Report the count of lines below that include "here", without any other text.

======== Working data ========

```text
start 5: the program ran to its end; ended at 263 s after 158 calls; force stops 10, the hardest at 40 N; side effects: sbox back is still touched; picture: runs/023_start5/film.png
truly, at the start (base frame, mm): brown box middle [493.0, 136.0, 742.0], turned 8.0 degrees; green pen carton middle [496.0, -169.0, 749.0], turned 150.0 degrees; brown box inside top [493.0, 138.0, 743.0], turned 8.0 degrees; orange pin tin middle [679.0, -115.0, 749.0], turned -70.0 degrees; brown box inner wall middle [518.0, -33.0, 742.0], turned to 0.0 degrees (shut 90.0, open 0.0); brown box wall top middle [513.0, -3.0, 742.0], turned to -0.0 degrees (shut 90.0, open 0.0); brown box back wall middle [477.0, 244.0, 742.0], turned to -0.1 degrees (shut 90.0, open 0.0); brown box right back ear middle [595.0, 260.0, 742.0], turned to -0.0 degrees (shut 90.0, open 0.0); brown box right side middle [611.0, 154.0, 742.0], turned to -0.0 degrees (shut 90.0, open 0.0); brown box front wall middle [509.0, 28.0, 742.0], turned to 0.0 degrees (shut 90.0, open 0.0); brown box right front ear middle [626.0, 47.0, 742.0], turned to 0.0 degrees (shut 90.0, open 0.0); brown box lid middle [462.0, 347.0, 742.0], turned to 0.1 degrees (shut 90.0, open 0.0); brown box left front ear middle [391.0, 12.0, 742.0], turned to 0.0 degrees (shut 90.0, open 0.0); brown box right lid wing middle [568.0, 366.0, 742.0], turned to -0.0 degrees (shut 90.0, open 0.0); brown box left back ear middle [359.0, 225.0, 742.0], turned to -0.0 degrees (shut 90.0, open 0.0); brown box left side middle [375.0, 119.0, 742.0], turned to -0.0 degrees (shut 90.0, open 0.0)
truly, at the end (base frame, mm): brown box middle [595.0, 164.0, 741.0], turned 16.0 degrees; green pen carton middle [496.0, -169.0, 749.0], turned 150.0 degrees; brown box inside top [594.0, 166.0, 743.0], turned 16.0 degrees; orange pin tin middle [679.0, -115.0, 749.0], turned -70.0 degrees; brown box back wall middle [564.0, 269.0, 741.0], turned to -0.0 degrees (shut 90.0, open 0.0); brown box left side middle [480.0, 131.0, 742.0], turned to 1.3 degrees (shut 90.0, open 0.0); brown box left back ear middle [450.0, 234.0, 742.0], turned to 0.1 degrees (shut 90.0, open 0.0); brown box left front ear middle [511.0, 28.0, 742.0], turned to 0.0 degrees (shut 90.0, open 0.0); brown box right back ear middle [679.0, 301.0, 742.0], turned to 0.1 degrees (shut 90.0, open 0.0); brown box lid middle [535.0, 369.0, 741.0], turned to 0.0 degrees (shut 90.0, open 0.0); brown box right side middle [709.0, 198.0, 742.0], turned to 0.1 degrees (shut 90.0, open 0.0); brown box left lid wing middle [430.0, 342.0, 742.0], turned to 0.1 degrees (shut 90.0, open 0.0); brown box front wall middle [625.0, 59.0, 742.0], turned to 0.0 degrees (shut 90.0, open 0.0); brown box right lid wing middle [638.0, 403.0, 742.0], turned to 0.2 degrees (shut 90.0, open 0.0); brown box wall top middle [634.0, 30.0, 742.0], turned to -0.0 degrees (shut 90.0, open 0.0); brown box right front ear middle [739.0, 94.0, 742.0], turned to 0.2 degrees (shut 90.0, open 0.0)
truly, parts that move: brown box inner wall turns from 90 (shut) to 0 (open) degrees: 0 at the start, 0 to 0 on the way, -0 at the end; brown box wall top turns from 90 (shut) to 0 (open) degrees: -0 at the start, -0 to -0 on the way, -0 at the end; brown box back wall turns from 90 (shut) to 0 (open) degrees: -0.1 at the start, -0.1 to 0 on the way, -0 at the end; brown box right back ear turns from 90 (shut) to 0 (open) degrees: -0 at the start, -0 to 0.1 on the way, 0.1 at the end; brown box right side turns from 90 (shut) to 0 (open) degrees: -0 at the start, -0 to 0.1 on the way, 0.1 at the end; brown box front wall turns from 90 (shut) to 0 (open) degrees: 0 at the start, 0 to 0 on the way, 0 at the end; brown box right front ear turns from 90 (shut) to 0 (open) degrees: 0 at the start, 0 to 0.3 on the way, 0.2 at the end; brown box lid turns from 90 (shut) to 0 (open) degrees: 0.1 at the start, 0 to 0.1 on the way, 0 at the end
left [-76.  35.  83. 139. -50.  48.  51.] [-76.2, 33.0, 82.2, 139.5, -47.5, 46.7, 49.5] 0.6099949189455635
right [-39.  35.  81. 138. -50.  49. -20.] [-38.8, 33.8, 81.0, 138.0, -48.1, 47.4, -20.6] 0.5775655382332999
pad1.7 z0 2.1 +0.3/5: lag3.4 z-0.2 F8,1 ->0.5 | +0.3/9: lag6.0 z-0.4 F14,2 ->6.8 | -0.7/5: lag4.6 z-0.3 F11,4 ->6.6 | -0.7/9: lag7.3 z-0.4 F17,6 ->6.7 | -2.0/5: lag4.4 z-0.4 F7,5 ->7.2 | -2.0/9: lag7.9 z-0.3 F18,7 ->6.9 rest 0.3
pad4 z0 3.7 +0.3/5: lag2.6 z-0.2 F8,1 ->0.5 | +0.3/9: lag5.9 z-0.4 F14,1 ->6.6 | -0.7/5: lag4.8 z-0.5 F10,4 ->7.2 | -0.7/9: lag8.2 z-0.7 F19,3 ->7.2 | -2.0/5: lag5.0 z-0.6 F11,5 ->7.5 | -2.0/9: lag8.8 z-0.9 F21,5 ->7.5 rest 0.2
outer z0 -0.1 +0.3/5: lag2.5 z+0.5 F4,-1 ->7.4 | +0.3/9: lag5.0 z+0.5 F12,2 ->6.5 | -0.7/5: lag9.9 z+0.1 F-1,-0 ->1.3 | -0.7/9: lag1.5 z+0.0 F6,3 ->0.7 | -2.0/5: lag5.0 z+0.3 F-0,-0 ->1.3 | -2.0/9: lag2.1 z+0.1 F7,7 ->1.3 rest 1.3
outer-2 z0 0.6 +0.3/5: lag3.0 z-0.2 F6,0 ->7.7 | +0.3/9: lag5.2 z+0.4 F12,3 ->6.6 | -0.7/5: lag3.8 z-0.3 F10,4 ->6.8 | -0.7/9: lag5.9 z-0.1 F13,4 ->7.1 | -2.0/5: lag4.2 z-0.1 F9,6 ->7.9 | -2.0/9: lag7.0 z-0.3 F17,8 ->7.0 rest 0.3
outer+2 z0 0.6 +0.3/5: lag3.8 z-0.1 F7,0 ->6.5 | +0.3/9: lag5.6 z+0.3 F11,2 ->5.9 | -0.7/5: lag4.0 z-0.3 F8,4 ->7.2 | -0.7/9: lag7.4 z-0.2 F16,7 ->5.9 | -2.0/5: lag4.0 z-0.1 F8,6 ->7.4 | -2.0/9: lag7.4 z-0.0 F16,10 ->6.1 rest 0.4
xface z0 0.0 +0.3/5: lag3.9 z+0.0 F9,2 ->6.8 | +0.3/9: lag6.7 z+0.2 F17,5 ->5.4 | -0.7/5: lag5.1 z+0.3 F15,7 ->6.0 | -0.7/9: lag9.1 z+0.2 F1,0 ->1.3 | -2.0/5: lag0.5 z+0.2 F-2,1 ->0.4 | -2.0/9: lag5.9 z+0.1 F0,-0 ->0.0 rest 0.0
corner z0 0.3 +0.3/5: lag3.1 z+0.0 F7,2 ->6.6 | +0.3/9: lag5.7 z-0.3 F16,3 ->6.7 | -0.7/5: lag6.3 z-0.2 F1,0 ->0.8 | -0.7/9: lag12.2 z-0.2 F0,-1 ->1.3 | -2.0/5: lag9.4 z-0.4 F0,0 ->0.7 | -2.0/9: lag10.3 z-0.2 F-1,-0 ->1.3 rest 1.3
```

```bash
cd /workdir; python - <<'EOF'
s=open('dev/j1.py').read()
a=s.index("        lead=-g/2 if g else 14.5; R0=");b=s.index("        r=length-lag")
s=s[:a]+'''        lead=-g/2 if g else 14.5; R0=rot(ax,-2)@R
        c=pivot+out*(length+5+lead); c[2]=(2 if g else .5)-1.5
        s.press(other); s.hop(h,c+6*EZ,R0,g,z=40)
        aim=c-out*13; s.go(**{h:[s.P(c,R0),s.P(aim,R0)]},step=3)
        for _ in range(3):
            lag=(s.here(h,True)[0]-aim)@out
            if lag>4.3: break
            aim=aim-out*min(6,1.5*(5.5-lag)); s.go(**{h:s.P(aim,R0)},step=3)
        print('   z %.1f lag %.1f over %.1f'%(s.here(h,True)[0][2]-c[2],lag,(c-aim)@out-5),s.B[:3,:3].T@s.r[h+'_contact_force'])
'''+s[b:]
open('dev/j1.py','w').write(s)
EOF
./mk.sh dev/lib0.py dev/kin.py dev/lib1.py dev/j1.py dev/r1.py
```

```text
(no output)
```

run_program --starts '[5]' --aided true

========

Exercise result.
2